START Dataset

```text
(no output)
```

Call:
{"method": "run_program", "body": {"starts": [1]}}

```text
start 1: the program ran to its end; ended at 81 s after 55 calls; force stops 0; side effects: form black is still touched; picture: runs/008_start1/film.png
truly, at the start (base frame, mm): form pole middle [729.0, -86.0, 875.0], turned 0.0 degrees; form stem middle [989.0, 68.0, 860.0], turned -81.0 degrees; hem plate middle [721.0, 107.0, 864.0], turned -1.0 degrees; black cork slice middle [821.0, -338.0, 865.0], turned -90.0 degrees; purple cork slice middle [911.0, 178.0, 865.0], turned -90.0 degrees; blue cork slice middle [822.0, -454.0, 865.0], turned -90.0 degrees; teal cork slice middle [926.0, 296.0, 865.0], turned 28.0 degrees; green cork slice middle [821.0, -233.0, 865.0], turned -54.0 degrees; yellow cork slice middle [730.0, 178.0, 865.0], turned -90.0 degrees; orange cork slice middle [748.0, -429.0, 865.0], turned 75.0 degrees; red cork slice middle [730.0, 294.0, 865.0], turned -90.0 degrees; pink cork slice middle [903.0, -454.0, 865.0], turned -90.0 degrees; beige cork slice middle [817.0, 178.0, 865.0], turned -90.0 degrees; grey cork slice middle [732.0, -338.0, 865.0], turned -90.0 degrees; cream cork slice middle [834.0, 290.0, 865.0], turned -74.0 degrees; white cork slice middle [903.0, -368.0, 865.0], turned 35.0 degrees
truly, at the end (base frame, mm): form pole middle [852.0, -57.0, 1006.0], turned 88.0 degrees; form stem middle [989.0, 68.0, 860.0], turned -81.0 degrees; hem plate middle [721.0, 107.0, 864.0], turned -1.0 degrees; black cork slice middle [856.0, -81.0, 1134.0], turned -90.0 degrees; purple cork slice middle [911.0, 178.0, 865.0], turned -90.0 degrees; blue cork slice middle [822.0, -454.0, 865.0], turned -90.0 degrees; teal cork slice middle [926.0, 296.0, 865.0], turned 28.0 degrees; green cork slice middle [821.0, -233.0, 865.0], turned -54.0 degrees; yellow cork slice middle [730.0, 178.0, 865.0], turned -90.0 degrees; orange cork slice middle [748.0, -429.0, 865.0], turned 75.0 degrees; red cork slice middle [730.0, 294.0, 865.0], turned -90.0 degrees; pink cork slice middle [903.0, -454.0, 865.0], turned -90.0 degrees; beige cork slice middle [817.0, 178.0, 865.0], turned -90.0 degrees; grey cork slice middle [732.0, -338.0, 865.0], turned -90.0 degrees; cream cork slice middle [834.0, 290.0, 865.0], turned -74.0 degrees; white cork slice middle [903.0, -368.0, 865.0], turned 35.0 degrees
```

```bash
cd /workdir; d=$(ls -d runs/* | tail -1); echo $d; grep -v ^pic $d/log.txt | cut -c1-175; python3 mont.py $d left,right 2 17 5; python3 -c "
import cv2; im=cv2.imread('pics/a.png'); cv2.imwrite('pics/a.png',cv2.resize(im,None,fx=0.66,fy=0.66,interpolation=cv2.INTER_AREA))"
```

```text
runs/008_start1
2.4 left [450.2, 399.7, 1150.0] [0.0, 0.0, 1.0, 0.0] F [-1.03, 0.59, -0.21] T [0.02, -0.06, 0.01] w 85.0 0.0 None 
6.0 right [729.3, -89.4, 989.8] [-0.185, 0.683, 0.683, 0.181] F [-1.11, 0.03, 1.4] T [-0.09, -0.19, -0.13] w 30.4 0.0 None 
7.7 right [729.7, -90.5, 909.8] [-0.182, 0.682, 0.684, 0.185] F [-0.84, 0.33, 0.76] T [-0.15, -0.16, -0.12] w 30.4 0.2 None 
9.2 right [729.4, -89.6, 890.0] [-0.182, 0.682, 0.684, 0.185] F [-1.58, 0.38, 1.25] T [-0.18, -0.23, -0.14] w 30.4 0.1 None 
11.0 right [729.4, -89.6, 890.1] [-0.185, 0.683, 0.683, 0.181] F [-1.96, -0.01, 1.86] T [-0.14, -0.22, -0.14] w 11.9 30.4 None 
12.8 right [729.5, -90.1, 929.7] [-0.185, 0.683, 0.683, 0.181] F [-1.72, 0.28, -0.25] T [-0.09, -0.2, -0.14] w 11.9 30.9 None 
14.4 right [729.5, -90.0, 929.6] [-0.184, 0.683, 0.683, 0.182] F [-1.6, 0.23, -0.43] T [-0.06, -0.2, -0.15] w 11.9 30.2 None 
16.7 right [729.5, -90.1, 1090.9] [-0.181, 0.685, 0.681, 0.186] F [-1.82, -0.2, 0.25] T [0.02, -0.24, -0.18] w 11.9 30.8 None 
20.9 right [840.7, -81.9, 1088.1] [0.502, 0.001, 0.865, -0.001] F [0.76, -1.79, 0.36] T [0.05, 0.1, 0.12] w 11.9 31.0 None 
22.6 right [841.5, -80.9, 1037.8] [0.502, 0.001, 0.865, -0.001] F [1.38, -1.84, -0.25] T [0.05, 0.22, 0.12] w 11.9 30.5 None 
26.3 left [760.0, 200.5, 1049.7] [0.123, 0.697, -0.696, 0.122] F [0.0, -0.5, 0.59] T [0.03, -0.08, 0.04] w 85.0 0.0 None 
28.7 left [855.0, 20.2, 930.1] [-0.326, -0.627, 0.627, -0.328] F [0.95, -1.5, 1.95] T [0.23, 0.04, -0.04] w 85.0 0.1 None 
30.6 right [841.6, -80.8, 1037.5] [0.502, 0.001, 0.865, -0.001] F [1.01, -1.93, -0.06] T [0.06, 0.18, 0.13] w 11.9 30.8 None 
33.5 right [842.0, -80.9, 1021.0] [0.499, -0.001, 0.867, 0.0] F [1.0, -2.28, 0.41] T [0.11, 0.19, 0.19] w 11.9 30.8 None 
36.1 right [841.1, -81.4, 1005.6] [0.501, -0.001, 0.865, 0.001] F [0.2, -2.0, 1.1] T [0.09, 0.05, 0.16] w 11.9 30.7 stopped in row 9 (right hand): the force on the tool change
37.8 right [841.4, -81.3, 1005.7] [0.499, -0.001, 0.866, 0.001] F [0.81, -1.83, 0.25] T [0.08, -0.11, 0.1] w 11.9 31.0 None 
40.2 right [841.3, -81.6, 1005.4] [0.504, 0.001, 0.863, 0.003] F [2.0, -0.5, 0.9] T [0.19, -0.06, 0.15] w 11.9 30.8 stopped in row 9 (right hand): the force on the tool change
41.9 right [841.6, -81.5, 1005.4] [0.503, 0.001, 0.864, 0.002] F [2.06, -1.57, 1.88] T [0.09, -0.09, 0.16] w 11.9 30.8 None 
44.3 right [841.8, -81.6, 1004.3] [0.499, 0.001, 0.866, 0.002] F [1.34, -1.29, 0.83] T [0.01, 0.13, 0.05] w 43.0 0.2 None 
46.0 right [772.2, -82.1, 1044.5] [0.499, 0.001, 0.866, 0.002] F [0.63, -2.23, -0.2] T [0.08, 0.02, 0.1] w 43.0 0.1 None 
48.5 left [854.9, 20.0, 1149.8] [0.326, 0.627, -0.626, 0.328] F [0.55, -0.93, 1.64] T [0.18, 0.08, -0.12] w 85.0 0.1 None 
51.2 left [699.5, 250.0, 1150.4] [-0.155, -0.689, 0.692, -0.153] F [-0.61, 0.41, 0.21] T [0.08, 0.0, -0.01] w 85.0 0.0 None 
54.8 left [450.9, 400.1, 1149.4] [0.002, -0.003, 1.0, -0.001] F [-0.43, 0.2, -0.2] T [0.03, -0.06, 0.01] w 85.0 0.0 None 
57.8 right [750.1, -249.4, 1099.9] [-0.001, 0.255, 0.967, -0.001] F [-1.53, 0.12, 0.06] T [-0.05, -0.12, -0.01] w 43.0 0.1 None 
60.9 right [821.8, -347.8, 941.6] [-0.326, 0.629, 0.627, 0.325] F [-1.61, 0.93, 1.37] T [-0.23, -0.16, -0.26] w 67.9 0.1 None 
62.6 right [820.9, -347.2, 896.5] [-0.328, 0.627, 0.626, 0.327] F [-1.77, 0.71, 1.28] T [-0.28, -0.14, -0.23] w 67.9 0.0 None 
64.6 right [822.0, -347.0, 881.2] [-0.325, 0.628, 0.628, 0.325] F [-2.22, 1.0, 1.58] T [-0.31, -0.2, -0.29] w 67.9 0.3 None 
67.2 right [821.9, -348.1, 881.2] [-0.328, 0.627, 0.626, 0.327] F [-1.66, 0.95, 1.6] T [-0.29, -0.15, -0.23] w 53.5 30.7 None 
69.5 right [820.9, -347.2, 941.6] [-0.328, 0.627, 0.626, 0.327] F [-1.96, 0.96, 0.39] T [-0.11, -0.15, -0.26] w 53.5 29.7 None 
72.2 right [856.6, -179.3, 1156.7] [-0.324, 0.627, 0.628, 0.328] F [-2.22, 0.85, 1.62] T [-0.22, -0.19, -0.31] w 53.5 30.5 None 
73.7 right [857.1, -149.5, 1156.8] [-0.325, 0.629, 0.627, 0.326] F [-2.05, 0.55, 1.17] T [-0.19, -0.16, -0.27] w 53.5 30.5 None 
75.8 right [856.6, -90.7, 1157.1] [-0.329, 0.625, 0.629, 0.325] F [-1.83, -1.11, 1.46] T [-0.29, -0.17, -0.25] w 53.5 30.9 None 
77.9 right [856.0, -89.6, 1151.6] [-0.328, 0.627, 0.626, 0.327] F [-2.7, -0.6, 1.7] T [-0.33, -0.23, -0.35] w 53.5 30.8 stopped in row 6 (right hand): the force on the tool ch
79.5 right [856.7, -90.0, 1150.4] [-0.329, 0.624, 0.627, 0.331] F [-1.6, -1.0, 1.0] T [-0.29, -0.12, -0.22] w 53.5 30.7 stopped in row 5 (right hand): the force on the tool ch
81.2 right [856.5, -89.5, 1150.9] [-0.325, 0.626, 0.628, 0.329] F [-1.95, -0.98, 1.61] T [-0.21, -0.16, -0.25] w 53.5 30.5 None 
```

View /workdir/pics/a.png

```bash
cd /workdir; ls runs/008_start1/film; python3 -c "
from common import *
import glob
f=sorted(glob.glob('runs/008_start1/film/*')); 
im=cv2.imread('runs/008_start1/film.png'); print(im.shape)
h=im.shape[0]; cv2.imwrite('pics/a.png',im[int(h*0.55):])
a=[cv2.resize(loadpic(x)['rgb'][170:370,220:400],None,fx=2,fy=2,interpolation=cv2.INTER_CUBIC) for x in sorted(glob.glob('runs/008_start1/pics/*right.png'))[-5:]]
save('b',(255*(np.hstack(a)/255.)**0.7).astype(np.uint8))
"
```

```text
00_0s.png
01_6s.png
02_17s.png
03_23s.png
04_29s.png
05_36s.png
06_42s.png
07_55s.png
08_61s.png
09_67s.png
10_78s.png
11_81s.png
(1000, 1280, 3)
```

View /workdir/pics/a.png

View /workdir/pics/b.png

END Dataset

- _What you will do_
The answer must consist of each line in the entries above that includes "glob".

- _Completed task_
import glob
f=sorted(glob.glob('runs/008_start1/film/*')); 
a=[cv2.resize(loadpic(x)['rgb'][170:370,220:400],None,fx=2,fy=2,interpolation=cv2.INTER_CUBIC) for x in sorted(glob.glob('runs/008_start1/pics/*right.png'))[-5:]]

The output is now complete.